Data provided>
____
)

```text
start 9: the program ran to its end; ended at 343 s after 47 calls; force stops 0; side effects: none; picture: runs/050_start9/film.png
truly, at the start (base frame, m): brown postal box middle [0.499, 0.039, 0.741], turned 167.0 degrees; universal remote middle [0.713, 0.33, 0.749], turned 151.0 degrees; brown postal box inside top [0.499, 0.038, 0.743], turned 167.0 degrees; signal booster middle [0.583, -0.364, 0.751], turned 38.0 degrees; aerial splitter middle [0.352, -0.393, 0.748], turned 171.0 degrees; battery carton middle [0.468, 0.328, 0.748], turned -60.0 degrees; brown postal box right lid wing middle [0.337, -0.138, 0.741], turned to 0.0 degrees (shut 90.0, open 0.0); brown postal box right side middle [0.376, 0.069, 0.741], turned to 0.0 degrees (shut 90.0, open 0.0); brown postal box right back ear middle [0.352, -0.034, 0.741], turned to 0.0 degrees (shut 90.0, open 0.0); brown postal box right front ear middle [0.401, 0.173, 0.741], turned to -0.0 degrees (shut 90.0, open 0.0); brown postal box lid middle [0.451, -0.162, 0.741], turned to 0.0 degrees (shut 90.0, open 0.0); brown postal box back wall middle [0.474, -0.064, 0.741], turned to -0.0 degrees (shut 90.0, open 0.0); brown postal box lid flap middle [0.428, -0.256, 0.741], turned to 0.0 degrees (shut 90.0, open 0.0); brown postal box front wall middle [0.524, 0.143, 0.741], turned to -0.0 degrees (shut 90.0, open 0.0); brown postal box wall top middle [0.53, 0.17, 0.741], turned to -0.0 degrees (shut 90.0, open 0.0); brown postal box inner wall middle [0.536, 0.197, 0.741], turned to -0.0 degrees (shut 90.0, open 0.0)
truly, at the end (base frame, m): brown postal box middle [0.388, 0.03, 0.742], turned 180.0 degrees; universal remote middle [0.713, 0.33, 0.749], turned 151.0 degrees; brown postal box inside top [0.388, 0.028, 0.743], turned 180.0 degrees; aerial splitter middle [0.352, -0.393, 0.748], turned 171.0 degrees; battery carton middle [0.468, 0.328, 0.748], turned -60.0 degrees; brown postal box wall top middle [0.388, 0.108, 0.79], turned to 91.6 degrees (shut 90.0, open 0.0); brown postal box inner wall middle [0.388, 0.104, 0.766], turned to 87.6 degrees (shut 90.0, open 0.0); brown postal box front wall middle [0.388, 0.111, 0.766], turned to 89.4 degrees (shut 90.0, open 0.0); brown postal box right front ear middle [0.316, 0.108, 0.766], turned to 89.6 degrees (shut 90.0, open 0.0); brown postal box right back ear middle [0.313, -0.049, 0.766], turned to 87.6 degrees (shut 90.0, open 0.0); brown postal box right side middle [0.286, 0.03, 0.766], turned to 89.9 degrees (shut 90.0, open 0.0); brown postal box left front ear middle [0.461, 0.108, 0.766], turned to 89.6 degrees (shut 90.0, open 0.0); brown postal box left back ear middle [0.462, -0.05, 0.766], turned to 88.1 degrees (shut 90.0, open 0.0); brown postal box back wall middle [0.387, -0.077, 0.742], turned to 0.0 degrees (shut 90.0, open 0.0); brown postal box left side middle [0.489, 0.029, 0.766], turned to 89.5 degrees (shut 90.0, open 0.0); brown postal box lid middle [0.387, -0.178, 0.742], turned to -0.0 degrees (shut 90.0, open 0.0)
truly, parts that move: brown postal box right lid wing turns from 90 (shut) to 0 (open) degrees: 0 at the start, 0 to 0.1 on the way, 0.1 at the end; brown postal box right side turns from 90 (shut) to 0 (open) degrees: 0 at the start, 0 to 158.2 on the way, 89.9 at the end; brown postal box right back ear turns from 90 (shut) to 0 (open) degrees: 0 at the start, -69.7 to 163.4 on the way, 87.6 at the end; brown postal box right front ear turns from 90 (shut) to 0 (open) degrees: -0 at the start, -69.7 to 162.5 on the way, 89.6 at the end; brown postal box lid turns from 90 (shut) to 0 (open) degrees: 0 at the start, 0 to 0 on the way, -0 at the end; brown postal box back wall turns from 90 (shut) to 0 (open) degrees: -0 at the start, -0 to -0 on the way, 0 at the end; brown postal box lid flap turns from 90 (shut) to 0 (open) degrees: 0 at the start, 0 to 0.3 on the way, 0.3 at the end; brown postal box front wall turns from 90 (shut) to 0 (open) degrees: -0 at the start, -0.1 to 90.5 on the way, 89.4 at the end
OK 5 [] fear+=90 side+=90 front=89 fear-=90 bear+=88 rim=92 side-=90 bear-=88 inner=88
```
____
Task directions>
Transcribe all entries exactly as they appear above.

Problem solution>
)

```text
start 9: the program ran to its end; ended at 343 s after 47 calls; force stops 0; side effects: none; picture: runs/050_start9/film.png
truly, at the start (base frame, m): brown postal box middle [0.499, 0.039, 0.741], turned 167.0 degrees; universal remote middle [0.713, 0.33, 0.749], turned 151.0 degrees; brown postal box inside top [0.499, 0.038, 0.743], turned 167.0 degrees; signal booster middle [0.583, -0.364, 0.751], turned 38.0 degrees; aerial splitter middle [0.352, -0.393, 0.748], turned 171.0 degrees; battery carton middle [0.468, 0.328, 0.748], turned -60.0 degrees; brown postal box right lid wing middle [0.337, -0.138, 0.741], turned to 0.0 degrees (shut 90.0, open 0.0); brown postal box right side middle [0.376, 0.069, 0.741], turned to 0.0 degrees (shut 90.0, open 0.0); brown postal box right back ear middle [0.352, -0.034, 0.741], turned to 0.0 degrees (shut 90.0, open 0.0); brown postal box right front ear middle [0.401, 0.173, 0.741], turned to -0.0 degrees (shut 90.0, open 0.0); brown postal box lid middle [0.451, -0.162, 0.741], turned to 0.0 degrees (shut 90.0, open 0.0); brown postal box back wall middle [0.474, -0.064, 0.741], turned to -0.0 degrees (shut 90.0, open 0.0); brown postal box lid flap middle [0.428, -0.256, 0.741], turned to 0.0 degrees (shut 90.0, open 0.0); brown postal box front wall middle [0.524, 0.143, 0.741], turned to -0.0 degrees (shut 90.0, open 0.0); brown postal box wall top middle [0.53, 0.17, 0.741], turned to -0.0 degrees (shut 90.0, open 0.0); brown postal box inner wall middle [0.536, 0.197, 0.741], turned to -0.0 degrees (shut 90.0, open 0.0)
truly, at the end (base frame, m): brown postal box middle [0.388, 0.03, 0.742], turned 180.0 degrees; universal remote middle [0.713, 0.33, 0.749], turned 151.0 degrees; brown postal box inside top [0.388, 0.028, 0.743], turned 180.0 degrees; aerial splitter middle [0.352, -0.393, 0.748], turned 171.0 degrees; battery carton middle [0.468, 0.328, 0.748], turned -60.0 degrees; brown postal box wall top middle [0.388, 0.108, 0.79], turned to 91.6 degrees (shut 90.0, open 0.0); brown postal box inner wall middle [0.388, 0.104, 0.766], turned to 87.6 degrees (shut 90.0, open 0.0); brown postal box front wall middle [0.388, 0.111, 0.766], turned to 89.4 degrees (shut 90.0, open 0.0); brown postal box right front ear middle [0.316, 0.108, 0.766], turned to 89.6 degrees (shut 90.0, open 0.0); brown postal box right back ear middle [0.313, -0.049, 0.766], turned to 87.6 degrees (shut 90.0, open 0.0); brown postal box right side middle [0.286, 0.03, 0.766], turned to 89.9 degrees (shut 90.0, open 0.0); brown postal box left front ear middle [0.461, 0.108, 0.766], turned to 89.6 degrees (shut 90.0, open 0.0); brown postal box left back ear middle [0.462, -0.05, 0.766], turned to 88.1 degrees (shut 90.0, open 0.0); brown postal box back wall middle [0.387, -0.077, 0.742], turned to 0.0 degrees (shut 90.0, open 0.0); brown postal box left side middle [0.489, 0.029, 0.766], turned to 89.5 degrees (shut 90.0, open 0.0); brown postal box lid middle [0.387, -0.178, 0.742], turned to -0.0 degrees (shut 90.0, open 0.0)
truly, parts that move: brown postal box right lid wing turns from 90 (shut) to 0 (open) degrees: 0 at the start, 0 to 0.1 on the way, 0.1 at the end; brown postal box right side turns from 90 (shut) to 0 (open) degrees: 0 at the start, 0 to 158.2 on the way, 89.9 at the end; brown postal box right back ear turns from 90 (shut) to 0 (open) degrees: 0 at the start, -69.7 to 163.4 on the way, 87.6 at the end; brown postal box right front ear turns from 90 (shut) to 0 (open) degrees: -0 at the start, -69.7 to 162.5 on the way, 89.6 at the end; brown postal box lid turns from 90 (shut) to 0 (open) degrees: 0 at the start, 0 to 0 on the way, -0 at the end; brown postal box back wall turns from 90 (shut) to 0 (open) degrees: -0 at the start, -0 to -0 on the way, 0 at the end; brown postal box lid flap turns from 90 (shut) to 0 (open) degrees: 0 at the start, 0 to 0.3 on the way, 0.3 at the end; brown postal box front wall turns from 90 (shut) to 0 (open) degrees: -0 at the start, -0.1 to 90.5 on the way, 89.4 at the end
OK 5 [] fear+=90 side+=90 front=89 fear-=90 bear+=88 rim=92 side-=90 bear-=88 inner=88
```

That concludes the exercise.